Fully Funded Swansea and Boston Scientific Ltd PhD Scholarship: Bioprosthetic Design Evaluation Through Experimental-Computational Techniques

Subject areas: Experimental Mechanics, Heart Valves, Digital Image Correlation (DIC), Particle Image Velocimetry (PIV), Biomechanics, Fluid-Structure Interaction 

Project description:  

Heart valve (HV) disease is a major cause of cardiac malfunction with high mortality if left untreated. Over 200,000 patients/year receive bioprosthetic HV replacements, which exhibit superior haemodynamic behaviour and enable transcatheter replacements. However, the material and geometric design of these highly flexible structures is extremely challenging. A detailed understanding of HV loading and the corresponding mechanical strains and stresses is essential to ensure device longevity (37million cardiac cycles per year!), whilst ensuring optimal cardiovascular function for the patient.

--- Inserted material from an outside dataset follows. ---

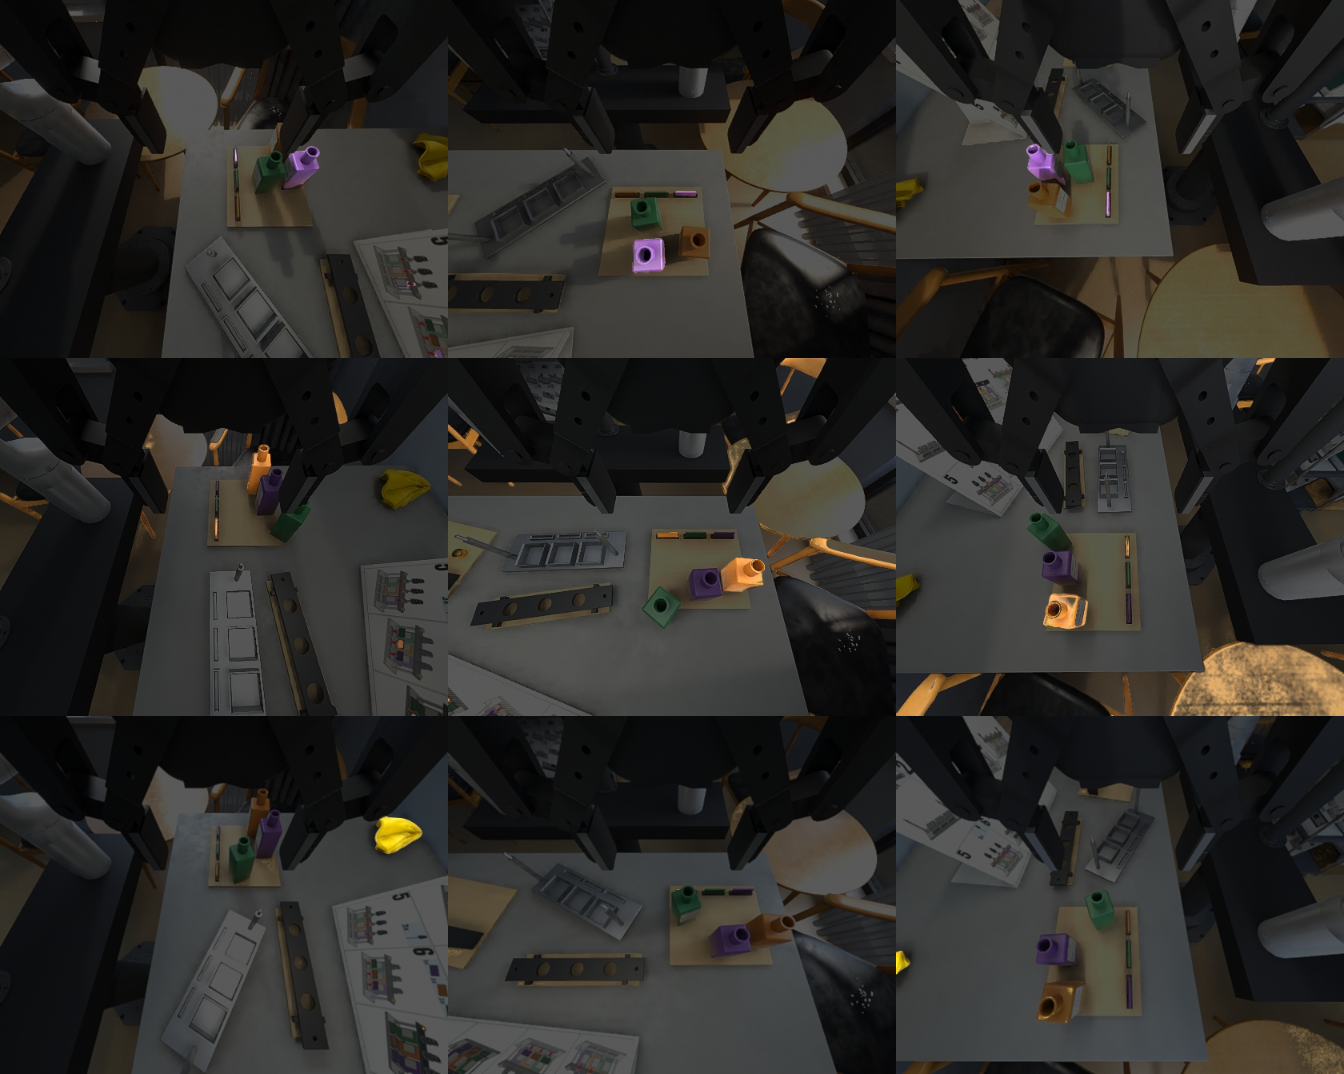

This project proposes to integrate state-of-the-art image-based measurement techniques with computational models for a holistic characterisation of HV fluid-structure interaction behaviour. The HVs will be tested in a pulsatile flow mock loop that simulates cardiovascular flow and pressure waveforms. The PhD student will exploit a combination of digital image correlation (DIC) and particle image velocimetry (PIV) methods to robustly characterise the biomechanical behaviour of the HVs. DIC is a non-contact optical measurement technique that can capture full-field displacement and strain on HVs. DIC is highly adaptable and is widely applied in mechanical testing when complex, non-uniform strain fields are expected and where point-based measurements or hard-wired gauges are impractical and insufficient. A multi-camera setup will be used to accurately capture detailed strain fields where the HV rotates and deforms from closed to open state and back. The 4D PIV system will also allow dynamic coherent flow structures to be captured, enabling a more complete view on valve performance. A computational workflow may be integrated alongside these experiments to create a powerful framework to aid future design development. 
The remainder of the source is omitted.